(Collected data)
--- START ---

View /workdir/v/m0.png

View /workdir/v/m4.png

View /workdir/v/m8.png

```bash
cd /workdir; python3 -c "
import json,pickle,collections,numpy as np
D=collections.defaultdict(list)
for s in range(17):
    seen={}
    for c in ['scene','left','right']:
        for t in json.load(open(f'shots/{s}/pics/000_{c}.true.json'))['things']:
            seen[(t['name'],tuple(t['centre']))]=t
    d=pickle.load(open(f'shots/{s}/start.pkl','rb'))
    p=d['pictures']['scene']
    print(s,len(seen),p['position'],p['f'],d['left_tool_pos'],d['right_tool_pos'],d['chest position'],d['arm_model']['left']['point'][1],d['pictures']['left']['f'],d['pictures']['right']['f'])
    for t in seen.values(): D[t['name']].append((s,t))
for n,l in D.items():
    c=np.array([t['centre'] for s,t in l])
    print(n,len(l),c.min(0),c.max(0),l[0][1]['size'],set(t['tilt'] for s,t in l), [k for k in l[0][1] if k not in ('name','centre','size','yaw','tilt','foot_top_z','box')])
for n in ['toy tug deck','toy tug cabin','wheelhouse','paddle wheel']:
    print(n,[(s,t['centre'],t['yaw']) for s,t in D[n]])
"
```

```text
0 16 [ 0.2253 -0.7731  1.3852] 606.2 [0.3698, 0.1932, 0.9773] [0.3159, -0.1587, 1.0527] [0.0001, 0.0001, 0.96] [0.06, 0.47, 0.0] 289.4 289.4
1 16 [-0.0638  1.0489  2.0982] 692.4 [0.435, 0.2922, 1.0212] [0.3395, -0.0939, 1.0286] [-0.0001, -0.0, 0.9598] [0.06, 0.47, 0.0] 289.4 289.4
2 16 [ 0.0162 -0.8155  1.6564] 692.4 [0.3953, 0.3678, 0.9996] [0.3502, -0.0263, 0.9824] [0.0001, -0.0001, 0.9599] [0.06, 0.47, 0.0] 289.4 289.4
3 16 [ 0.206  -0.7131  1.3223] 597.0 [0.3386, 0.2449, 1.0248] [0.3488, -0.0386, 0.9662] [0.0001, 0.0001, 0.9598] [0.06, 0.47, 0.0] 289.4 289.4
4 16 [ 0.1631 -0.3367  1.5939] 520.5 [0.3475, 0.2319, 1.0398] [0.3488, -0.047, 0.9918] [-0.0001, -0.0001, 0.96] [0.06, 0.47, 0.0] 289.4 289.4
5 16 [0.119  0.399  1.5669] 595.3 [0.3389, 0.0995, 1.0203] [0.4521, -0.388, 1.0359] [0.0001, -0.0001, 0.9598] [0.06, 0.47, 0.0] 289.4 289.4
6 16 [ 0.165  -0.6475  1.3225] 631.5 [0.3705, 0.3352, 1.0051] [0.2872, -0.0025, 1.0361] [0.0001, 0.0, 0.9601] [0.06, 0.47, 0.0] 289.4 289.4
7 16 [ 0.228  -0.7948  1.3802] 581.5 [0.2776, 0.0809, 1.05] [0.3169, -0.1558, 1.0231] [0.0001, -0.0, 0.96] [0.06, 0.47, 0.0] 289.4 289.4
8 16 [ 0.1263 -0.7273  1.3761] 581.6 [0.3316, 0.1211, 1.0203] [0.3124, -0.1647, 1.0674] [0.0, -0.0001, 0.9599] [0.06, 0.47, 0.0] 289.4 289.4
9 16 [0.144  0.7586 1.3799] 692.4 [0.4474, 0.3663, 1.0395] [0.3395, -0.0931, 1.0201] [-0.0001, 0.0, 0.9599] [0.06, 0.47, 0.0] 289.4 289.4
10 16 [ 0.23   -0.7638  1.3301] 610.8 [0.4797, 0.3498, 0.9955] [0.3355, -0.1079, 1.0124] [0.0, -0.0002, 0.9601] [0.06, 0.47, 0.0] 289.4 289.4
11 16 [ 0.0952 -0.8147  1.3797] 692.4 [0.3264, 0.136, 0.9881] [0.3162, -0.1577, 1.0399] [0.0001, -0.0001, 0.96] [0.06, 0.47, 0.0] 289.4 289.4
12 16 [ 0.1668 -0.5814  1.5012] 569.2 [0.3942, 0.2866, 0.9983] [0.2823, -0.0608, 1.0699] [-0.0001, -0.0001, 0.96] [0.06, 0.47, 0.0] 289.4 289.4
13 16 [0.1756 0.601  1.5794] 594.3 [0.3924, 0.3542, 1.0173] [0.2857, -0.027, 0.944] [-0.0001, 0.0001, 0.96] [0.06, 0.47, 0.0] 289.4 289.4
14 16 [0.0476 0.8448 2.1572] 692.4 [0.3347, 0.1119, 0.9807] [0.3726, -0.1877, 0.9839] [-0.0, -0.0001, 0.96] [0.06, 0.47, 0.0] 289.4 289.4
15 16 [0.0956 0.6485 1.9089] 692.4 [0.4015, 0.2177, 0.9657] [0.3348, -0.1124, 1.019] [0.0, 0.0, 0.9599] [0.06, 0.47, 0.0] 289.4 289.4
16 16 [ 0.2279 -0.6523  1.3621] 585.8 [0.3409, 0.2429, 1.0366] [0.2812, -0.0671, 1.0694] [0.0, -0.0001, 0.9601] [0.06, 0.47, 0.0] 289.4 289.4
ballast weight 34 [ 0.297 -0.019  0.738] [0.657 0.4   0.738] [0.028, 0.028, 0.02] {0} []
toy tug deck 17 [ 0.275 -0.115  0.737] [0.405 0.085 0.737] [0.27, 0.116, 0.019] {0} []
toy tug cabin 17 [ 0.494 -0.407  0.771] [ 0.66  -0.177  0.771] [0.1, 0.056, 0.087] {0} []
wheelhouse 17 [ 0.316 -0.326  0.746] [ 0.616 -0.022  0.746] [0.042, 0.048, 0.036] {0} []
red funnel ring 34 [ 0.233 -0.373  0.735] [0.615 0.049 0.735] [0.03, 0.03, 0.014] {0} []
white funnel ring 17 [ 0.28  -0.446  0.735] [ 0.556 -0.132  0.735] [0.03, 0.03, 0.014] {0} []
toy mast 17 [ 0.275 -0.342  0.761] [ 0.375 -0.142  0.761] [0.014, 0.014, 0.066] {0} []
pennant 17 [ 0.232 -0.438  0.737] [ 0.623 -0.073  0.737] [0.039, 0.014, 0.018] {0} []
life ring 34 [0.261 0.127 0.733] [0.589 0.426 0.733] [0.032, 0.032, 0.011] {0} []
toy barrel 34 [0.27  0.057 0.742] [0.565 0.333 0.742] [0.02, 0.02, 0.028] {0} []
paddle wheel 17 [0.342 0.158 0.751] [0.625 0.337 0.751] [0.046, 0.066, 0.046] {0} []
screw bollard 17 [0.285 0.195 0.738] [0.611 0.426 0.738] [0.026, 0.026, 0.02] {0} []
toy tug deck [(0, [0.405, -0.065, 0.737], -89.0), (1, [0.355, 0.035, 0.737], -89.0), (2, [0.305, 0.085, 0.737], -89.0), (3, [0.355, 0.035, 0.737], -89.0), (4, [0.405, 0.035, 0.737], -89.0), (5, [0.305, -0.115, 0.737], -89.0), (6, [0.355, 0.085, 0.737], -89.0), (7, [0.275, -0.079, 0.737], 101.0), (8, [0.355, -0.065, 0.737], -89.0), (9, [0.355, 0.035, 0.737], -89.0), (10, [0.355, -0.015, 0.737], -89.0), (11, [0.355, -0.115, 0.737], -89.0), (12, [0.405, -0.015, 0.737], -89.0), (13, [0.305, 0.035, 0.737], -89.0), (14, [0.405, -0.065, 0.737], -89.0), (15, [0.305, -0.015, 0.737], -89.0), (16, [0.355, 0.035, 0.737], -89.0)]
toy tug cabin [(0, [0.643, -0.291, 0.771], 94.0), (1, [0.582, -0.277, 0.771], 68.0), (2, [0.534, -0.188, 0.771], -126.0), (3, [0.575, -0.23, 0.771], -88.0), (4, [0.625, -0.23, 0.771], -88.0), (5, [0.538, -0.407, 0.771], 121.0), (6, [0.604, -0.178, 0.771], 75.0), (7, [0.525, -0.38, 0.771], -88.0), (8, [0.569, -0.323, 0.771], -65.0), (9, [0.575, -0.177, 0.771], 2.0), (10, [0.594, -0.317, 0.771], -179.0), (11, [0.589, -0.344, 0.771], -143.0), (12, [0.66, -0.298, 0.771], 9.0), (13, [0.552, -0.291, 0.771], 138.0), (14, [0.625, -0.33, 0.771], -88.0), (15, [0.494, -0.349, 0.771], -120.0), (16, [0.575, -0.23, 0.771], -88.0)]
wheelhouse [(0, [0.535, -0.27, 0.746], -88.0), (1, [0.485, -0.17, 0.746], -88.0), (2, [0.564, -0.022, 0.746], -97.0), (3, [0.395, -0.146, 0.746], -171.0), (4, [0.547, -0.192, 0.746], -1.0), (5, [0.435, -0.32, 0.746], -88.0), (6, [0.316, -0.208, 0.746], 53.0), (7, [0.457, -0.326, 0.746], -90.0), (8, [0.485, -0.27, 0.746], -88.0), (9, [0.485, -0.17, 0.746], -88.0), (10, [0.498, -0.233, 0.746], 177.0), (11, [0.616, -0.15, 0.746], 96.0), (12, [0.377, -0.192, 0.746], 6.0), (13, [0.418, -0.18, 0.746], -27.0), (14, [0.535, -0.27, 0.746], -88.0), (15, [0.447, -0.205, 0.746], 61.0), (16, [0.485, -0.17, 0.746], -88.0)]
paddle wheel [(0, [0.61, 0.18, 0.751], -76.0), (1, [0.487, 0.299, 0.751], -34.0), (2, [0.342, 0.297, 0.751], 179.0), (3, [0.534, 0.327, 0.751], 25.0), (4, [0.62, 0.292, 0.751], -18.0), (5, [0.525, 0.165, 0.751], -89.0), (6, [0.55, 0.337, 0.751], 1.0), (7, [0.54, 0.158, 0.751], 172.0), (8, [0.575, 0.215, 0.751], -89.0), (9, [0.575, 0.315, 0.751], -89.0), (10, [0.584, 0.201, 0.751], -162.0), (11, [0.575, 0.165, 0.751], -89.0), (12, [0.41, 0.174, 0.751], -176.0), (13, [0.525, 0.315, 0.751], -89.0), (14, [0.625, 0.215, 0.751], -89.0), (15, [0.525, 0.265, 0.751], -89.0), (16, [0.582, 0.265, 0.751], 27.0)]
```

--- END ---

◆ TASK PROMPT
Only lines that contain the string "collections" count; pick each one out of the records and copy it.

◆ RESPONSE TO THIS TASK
import json,pickle,collections,numpy as np
D=collections.defaultdict(list)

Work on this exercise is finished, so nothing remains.